TL;DR - the amount of light getting in to our rooms when we're sleeping is affecting our
lives.
The study from this article suggests that the amount of light that we're getting in our rooms (from streetlamps/phones/clocks/cars) is having enough of an effect on our bodies that it is causing obesity.
They also found that women who had enough light in their rooms to "see across it" had larger waistlines.

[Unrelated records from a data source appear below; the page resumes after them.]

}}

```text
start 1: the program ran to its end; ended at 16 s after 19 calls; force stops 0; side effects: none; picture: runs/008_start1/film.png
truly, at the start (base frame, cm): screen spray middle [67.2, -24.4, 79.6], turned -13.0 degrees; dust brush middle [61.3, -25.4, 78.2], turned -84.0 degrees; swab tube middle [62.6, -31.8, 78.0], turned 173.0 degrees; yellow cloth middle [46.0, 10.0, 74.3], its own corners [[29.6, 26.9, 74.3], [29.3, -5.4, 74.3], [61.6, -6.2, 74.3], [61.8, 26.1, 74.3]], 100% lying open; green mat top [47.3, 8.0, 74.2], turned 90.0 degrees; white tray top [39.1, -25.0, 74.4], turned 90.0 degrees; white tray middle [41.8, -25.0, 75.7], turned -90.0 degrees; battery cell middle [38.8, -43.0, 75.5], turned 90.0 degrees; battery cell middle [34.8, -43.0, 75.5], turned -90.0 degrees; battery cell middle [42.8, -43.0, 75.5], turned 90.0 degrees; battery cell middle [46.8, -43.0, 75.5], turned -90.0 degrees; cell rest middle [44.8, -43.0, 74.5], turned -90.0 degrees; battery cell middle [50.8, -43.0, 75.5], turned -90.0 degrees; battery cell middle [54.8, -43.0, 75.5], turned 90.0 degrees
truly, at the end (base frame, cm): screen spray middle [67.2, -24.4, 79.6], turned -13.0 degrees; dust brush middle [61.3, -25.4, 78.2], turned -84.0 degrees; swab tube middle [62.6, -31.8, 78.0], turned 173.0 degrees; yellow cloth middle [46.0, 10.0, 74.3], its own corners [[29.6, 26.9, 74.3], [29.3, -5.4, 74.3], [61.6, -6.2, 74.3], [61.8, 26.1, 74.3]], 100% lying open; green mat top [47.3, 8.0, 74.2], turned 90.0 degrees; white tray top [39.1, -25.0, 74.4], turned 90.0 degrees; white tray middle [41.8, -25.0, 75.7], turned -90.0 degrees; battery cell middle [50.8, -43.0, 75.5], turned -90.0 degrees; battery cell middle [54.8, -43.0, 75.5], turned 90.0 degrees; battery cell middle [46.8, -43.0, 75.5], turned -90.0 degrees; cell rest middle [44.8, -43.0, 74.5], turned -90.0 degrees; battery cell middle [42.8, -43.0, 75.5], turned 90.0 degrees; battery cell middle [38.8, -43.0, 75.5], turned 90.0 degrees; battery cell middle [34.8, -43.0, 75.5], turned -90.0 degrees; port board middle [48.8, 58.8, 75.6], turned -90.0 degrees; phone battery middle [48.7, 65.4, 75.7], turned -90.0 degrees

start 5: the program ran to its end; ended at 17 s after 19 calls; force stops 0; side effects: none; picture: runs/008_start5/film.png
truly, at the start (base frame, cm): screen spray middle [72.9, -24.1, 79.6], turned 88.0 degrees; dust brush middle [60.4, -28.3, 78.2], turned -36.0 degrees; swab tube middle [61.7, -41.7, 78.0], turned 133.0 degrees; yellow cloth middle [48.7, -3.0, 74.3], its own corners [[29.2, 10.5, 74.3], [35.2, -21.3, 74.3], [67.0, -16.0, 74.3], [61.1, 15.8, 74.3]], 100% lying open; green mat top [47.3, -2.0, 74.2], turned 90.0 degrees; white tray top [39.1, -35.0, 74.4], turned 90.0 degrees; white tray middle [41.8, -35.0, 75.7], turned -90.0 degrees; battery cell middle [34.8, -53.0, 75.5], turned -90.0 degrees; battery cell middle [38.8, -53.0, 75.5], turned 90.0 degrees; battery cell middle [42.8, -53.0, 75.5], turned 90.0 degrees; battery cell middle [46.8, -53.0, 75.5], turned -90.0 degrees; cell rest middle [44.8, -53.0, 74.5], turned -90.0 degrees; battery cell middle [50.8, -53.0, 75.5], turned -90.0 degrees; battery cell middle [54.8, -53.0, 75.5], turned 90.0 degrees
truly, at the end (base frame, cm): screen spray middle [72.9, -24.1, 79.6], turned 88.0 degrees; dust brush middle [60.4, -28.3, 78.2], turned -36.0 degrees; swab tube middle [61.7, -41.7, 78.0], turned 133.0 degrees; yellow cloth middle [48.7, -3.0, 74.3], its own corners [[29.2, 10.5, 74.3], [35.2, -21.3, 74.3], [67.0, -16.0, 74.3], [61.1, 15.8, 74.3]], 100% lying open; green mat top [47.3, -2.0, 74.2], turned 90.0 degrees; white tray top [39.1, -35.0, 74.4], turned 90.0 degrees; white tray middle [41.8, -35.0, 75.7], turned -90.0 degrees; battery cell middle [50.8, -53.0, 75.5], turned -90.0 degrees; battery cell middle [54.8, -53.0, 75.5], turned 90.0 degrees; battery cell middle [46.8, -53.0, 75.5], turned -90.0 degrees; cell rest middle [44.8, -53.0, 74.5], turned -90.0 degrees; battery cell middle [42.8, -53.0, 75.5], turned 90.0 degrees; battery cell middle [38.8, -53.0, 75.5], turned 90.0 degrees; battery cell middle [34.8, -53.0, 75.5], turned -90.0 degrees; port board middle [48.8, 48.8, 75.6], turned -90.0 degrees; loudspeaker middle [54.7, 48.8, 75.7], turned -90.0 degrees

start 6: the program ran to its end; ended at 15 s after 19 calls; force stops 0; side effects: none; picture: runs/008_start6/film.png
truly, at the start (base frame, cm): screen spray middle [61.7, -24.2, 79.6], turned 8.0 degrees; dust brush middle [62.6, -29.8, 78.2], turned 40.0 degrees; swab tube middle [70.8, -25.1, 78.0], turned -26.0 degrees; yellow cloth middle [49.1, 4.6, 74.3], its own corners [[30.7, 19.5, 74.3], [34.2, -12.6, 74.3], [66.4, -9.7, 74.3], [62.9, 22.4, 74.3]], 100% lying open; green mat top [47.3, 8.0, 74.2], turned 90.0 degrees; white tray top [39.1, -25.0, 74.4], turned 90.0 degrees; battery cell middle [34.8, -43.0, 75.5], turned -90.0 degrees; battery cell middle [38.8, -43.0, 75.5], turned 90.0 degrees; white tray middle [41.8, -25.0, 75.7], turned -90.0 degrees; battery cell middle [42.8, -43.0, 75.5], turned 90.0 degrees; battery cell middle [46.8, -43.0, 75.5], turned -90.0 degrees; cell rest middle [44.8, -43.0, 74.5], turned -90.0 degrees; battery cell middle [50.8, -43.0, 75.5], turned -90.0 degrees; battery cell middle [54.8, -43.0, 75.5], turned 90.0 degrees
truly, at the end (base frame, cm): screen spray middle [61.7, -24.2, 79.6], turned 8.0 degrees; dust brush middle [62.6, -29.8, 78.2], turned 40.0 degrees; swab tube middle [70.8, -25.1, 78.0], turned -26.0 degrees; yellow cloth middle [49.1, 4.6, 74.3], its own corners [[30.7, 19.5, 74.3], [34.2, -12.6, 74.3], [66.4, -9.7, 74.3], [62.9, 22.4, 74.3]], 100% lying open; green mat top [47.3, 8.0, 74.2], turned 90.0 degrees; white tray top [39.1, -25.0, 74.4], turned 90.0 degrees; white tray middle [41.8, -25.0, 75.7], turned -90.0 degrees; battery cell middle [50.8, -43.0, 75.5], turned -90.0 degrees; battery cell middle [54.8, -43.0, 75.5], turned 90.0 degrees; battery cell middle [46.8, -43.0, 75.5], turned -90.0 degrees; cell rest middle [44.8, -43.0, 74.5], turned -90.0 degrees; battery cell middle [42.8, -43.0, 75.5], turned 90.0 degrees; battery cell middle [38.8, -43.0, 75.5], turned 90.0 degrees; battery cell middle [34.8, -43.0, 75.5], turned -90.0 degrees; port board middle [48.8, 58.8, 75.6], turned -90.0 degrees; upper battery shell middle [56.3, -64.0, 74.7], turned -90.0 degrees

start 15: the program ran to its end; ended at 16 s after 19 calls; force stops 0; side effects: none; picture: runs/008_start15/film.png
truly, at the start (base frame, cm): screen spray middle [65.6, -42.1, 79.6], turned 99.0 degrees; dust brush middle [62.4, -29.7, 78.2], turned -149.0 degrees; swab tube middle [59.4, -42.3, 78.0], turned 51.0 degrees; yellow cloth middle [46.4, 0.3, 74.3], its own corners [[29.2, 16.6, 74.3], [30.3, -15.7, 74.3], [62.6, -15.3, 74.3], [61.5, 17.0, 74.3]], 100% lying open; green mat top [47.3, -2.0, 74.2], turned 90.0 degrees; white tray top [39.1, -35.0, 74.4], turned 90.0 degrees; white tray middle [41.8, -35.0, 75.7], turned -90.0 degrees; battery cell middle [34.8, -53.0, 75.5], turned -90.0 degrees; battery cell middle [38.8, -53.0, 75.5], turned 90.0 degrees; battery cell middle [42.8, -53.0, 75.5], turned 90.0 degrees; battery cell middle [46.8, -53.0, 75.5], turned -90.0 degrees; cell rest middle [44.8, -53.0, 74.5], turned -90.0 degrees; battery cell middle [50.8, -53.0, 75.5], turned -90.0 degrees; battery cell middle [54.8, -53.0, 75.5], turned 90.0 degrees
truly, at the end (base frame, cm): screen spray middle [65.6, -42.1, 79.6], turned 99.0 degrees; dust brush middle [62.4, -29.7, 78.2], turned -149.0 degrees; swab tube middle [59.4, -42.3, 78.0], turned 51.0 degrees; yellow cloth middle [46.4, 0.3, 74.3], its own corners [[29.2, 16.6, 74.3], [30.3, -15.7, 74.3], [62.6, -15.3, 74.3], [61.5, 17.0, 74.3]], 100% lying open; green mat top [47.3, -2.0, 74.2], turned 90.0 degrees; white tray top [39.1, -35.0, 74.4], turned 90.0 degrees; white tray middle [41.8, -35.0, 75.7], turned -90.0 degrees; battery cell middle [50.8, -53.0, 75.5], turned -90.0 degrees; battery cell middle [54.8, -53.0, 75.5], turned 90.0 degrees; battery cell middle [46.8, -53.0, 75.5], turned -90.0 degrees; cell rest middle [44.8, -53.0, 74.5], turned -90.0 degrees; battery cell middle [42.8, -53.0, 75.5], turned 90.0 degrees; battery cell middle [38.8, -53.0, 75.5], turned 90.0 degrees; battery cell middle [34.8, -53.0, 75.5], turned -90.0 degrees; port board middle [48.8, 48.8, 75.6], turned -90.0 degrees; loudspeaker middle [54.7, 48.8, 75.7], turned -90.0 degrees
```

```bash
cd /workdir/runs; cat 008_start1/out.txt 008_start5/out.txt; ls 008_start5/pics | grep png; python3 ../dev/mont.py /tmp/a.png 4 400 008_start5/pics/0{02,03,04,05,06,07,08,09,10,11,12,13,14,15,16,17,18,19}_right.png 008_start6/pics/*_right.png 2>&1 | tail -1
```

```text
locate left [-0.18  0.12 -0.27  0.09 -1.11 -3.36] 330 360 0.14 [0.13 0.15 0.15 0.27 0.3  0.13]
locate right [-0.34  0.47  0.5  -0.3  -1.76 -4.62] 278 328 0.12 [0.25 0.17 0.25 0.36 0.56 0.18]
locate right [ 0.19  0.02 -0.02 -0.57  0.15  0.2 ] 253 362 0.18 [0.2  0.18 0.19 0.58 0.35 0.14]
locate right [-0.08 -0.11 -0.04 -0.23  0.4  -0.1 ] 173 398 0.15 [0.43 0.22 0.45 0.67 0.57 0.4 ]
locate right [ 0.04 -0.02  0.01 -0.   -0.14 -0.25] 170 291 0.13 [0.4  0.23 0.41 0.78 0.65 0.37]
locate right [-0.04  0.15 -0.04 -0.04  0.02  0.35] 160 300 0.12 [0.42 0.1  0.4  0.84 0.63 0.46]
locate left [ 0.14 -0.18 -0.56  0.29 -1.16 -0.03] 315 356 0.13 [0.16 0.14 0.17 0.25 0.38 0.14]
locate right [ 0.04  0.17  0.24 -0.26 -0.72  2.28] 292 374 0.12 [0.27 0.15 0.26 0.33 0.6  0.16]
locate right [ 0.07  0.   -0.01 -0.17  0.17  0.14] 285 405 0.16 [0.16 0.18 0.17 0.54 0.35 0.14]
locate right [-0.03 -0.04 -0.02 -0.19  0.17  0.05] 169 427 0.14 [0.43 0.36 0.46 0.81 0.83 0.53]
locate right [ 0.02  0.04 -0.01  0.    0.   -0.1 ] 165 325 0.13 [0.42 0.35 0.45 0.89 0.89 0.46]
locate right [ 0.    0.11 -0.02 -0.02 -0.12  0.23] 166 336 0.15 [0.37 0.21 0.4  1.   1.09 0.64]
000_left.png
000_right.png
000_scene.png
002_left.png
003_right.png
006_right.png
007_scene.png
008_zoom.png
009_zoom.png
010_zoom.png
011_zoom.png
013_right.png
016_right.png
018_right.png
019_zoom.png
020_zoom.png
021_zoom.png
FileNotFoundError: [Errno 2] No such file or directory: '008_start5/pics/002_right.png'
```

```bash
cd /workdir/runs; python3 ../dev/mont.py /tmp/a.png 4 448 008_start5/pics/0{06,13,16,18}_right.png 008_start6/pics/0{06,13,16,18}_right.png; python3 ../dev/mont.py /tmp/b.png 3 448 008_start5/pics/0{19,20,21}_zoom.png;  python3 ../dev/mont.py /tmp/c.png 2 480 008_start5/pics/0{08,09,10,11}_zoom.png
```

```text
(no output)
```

Now, without wanting to overtly offend anyone
cause of obesity? Don't get me wrong. I was officially classed as obese just two
years ago. I celebrated when I got into the overweight category for BMI. By all
means, I'm no model here - but this just sounds like another study trying to
explain away something fairly simple whilst taking accountability away from the
individual.
Yes, maybe the excess light does
have some effect on people - sensitive bodies can react that way. MAYBE it's a
contributing factor, maybe it exacerbates the problem by making people tired so
that their choices are worse in terms of how much they eat/what they eat - but I
think this is again taking the focus away from the real issue. Overeating and
food-choice.
Furthermore - some of the reasons that people
can't sleep is often that they have overindulged, that they don't have a decent
exercise routine or that they're stressed (cortisol levels are known to disrupt
weight loss and even play a role in weight gain) but this feeds back into the
problem!
The article reads like one of my old excuses - "oh,
I'm not fat, I'm just big boned" (yeah I used that one), or "this is my body's
biological set point", or, "oh, I'm not getting larger, those
trousers/underwear/top [insert choice of clothing into this space] got shrunk in
the wash"....
Hands up those of you who often
feel that you're "so busy you can't really find the time to cook?". How many
people out there eat after they're full up just to clear their plates? (thanks
nan and grandad for that one. I'm sure the people starving across the world
really benefitted from my poor eating habits that I took into my adult life!!).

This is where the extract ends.